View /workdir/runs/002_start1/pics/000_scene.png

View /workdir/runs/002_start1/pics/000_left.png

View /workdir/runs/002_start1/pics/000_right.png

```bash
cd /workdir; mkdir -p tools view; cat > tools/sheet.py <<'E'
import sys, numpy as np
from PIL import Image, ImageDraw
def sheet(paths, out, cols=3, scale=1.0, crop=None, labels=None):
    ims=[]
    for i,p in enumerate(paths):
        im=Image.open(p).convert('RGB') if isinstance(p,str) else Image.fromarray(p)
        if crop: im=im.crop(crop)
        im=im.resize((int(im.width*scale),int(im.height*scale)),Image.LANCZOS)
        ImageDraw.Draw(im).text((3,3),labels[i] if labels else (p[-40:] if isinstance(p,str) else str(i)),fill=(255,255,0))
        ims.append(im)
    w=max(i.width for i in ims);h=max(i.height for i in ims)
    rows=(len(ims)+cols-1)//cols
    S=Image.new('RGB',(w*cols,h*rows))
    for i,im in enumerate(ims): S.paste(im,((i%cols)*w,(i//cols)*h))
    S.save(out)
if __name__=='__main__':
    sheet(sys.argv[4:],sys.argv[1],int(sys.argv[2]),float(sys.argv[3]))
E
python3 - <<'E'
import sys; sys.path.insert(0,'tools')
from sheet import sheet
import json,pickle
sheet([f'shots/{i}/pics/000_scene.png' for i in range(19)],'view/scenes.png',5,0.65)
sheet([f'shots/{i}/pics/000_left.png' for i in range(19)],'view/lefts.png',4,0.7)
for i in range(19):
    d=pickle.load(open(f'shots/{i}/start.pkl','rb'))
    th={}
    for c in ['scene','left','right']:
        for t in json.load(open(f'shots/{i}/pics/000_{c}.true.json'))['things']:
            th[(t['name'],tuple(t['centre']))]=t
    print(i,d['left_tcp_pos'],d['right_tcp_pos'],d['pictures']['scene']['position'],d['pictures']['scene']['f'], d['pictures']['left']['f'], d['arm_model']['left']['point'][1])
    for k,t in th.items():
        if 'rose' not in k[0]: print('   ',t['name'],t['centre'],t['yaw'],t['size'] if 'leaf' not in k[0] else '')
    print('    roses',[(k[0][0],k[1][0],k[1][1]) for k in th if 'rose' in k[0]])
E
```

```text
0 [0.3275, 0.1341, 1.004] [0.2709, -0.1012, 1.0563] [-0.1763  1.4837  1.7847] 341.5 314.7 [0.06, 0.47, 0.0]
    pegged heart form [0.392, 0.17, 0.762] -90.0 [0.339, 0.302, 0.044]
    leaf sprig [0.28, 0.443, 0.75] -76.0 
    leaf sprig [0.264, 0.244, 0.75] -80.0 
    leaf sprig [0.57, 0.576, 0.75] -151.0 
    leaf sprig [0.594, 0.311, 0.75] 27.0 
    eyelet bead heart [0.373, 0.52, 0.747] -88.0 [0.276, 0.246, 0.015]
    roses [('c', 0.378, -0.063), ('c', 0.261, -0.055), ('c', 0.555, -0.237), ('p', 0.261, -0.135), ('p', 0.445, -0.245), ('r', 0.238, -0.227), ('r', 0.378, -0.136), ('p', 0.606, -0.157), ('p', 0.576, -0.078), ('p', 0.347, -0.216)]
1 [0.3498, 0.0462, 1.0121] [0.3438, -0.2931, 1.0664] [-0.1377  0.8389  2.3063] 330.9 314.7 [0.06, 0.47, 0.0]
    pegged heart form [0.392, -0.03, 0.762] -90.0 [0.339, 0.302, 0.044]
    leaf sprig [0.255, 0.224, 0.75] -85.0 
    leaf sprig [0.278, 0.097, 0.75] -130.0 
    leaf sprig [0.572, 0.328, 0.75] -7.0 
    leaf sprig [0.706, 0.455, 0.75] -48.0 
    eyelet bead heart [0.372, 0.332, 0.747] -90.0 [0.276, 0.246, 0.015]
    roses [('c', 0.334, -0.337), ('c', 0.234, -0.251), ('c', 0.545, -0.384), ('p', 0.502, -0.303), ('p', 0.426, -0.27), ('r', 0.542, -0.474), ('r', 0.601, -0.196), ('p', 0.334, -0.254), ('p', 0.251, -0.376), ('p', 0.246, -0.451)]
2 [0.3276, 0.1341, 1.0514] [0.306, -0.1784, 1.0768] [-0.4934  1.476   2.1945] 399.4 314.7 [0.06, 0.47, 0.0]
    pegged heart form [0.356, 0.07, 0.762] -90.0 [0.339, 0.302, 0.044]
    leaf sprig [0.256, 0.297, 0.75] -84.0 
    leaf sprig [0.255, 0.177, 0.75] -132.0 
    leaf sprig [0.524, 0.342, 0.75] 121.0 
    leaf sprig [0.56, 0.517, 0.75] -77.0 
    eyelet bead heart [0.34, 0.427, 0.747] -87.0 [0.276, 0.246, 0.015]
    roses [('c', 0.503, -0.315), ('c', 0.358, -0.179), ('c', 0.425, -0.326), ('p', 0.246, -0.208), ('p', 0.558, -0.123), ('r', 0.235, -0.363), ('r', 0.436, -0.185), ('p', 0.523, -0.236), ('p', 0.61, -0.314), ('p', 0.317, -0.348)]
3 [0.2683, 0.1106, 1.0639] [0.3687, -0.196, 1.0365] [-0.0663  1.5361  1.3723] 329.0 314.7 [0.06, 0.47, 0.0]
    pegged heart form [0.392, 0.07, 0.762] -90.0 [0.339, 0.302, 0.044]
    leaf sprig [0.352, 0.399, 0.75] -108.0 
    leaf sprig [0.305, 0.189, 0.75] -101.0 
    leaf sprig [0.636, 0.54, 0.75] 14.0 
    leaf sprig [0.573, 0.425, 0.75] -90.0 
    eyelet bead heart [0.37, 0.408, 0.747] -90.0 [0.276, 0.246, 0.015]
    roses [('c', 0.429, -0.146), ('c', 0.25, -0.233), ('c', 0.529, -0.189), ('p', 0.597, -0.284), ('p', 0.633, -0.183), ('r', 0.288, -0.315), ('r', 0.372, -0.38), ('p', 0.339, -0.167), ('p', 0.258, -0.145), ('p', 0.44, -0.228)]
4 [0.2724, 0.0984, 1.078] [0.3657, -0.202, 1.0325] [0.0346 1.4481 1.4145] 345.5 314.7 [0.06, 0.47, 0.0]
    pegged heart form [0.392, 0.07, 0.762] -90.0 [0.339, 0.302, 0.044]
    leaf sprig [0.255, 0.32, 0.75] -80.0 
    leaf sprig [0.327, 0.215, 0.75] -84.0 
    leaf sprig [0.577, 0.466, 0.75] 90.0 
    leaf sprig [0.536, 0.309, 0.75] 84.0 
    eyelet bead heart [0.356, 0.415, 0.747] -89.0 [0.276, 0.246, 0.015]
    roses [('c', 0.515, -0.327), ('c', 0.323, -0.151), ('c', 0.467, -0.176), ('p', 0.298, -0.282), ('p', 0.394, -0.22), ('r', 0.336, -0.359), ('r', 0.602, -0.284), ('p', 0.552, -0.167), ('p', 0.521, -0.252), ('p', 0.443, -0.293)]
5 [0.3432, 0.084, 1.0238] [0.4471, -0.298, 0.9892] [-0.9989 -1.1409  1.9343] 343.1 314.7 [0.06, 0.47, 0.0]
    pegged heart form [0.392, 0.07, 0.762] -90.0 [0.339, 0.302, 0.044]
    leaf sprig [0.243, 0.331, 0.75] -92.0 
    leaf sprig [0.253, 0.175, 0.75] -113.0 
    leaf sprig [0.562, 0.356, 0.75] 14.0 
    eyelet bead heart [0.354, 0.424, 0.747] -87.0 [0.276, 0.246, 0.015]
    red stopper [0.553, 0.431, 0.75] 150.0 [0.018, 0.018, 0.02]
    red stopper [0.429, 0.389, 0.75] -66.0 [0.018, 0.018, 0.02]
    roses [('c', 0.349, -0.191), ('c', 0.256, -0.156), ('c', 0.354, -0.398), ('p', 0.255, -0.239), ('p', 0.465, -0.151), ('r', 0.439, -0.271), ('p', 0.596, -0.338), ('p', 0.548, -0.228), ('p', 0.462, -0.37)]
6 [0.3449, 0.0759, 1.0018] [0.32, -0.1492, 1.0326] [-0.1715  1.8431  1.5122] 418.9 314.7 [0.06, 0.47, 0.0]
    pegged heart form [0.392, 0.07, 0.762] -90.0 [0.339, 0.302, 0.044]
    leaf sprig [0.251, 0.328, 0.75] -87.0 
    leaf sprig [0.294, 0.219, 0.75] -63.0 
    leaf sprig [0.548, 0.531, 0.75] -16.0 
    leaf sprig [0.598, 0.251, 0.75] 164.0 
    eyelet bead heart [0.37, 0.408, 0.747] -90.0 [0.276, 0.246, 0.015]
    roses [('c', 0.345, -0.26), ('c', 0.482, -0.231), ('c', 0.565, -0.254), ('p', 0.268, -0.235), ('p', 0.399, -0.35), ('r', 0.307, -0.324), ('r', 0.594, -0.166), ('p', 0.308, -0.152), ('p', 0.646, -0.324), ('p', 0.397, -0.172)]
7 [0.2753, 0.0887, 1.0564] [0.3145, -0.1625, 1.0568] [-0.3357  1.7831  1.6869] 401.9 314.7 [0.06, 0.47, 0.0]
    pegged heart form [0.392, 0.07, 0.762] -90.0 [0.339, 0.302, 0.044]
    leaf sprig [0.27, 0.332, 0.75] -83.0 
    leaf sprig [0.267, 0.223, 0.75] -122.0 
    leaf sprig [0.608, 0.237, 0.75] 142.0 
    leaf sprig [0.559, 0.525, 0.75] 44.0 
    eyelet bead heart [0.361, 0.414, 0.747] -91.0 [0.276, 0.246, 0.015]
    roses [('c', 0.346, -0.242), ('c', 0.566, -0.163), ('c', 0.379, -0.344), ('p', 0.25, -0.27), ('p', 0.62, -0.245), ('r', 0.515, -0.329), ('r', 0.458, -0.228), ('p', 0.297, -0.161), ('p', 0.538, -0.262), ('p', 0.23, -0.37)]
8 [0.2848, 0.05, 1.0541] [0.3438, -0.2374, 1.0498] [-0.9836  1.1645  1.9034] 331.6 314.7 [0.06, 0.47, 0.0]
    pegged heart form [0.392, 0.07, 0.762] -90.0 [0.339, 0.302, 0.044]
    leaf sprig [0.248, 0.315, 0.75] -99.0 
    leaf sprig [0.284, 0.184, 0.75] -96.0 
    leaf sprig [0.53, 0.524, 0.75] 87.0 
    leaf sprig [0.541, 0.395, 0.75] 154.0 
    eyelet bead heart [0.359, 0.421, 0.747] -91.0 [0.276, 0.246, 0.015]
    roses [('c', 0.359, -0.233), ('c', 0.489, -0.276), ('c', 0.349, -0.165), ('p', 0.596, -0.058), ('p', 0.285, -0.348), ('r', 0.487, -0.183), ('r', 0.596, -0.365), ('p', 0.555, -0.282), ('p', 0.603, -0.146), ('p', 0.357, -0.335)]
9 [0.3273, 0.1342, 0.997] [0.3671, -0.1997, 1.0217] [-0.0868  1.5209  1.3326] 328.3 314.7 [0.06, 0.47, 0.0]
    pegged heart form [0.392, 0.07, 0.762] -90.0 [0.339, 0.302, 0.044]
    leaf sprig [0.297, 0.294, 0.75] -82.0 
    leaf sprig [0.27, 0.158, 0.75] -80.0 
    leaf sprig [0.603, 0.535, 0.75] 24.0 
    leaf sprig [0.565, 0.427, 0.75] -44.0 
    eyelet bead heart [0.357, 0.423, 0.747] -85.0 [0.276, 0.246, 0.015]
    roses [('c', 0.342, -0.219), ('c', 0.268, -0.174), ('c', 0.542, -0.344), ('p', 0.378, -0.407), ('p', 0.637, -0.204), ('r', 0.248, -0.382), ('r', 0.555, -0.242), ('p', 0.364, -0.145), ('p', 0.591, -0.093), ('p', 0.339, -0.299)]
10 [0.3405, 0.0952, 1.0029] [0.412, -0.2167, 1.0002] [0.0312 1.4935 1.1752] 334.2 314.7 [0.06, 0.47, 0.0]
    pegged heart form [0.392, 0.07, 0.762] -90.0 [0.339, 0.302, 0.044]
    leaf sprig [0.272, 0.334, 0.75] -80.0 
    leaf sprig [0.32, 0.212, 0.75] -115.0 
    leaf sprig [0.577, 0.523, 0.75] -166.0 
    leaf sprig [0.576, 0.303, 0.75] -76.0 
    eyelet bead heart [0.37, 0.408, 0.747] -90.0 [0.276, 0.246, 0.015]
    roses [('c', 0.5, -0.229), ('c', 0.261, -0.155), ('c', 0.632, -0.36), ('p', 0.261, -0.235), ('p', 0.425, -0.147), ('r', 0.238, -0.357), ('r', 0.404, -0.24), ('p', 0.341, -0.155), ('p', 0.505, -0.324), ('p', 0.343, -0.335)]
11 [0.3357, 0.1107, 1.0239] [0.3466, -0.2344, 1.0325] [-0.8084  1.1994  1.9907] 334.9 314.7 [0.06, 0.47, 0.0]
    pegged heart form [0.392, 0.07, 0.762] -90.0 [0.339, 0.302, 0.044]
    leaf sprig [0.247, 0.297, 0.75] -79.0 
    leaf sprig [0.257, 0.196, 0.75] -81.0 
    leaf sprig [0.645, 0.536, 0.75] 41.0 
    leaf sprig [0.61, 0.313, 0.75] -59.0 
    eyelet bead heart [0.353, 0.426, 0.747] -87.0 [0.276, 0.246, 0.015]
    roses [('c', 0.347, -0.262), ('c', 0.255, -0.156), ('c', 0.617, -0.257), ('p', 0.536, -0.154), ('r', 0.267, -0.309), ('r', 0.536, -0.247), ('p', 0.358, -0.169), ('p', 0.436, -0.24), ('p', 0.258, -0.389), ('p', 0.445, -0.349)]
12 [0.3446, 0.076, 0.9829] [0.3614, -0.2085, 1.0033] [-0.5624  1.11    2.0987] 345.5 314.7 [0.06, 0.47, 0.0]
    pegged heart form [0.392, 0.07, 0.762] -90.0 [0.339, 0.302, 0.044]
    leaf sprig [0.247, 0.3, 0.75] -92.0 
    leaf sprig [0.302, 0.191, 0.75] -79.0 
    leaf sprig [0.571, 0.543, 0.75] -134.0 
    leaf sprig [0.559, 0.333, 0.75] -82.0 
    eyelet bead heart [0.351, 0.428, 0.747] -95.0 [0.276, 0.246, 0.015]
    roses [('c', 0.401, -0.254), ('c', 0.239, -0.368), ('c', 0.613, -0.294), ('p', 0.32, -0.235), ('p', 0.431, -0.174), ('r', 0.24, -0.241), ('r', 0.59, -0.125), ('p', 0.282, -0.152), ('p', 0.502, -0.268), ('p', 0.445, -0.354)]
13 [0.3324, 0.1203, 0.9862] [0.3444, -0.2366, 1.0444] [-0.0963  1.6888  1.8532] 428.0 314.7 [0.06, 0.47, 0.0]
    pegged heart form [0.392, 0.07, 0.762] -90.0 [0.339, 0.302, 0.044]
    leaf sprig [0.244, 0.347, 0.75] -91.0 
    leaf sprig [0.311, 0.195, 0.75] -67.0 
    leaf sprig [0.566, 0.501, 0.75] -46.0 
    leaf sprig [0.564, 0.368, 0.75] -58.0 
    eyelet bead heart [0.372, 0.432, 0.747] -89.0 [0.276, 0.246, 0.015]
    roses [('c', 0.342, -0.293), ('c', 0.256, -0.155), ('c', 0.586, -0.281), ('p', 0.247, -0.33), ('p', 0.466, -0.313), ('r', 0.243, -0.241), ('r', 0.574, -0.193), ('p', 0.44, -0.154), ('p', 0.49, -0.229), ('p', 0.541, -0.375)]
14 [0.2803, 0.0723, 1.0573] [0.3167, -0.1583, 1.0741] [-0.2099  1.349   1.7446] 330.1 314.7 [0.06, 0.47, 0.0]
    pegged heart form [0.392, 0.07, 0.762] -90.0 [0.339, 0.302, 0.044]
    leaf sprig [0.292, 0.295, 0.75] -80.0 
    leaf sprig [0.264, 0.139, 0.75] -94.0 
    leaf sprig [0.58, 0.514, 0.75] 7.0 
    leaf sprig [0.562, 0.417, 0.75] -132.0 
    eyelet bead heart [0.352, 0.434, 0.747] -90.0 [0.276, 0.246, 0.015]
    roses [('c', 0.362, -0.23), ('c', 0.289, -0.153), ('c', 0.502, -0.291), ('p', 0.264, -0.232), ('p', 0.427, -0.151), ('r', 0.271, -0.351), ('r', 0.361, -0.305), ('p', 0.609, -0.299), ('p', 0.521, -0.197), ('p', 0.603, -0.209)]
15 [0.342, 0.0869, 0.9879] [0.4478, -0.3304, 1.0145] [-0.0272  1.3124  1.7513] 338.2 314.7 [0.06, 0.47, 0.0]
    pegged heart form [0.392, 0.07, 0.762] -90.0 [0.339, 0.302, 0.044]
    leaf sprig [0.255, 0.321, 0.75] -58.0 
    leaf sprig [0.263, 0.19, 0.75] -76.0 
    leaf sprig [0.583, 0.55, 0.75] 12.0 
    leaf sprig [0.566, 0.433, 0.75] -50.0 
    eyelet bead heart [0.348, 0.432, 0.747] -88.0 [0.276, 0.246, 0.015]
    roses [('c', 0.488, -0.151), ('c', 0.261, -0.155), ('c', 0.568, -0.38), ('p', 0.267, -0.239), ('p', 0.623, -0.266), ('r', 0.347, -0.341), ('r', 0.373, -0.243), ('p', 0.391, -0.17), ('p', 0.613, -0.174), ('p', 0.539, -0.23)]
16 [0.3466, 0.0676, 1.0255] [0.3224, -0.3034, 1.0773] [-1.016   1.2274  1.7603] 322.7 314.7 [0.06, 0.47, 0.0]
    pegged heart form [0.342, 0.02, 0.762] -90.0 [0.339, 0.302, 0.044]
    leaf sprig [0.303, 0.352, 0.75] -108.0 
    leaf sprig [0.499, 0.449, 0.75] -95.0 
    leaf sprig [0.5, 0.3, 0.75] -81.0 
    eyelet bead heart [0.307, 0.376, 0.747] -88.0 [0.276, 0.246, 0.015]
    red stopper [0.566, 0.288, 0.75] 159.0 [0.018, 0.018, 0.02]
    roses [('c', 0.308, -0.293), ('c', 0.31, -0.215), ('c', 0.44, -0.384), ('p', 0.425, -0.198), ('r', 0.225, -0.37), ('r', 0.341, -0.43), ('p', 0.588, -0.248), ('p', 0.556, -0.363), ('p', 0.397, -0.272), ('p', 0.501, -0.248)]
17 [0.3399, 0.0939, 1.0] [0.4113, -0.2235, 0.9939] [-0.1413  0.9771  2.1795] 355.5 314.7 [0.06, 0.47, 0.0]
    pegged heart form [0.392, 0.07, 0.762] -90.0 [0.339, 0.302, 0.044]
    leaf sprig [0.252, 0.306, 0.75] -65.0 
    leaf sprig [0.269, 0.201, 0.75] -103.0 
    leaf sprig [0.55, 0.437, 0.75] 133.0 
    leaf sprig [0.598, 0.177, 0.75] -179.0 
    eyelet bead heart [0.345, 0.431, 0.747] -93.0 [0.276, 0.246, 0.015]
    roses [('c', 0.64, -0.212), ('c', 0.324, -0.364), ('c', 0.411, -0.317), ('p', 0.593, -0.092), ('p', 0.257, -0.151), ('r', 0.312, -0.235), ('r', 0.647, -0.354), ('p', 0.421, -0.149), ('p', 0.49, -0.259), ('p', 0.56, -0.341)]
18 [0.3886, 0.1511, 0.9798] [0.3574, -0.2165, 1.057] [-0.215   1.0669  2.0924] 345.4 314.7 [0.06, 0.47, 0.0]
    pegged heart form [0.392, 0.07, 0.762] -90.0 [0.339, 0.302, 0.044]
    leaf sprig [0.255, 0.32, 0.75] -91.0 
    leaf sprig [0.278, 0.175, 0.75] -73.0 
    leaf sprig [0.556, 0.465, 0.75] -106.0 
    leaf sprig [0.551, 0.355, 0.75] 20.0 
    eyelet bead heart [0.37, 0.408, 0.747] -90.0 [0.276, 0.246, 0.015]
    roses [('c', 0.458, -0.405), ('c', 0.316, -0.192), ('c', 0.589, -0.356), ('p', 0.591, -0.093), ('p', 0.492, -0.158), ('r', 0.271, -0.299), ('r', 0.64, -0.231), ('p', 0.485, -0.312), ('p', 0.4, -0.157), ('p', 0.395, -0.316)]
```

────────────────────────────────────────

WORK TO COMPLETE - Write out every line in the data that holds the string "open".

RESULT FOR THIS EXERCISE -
        im=Image.open(p).convert('RGB') if isinstance(p,str) else Image.fromarray(p)
    d=pickle.load(open(f'shots/{i}/start.pkl','rb'))
        for t in json.load(open(f'shots/{i}/pics/000_{c}.true.json'))['things']:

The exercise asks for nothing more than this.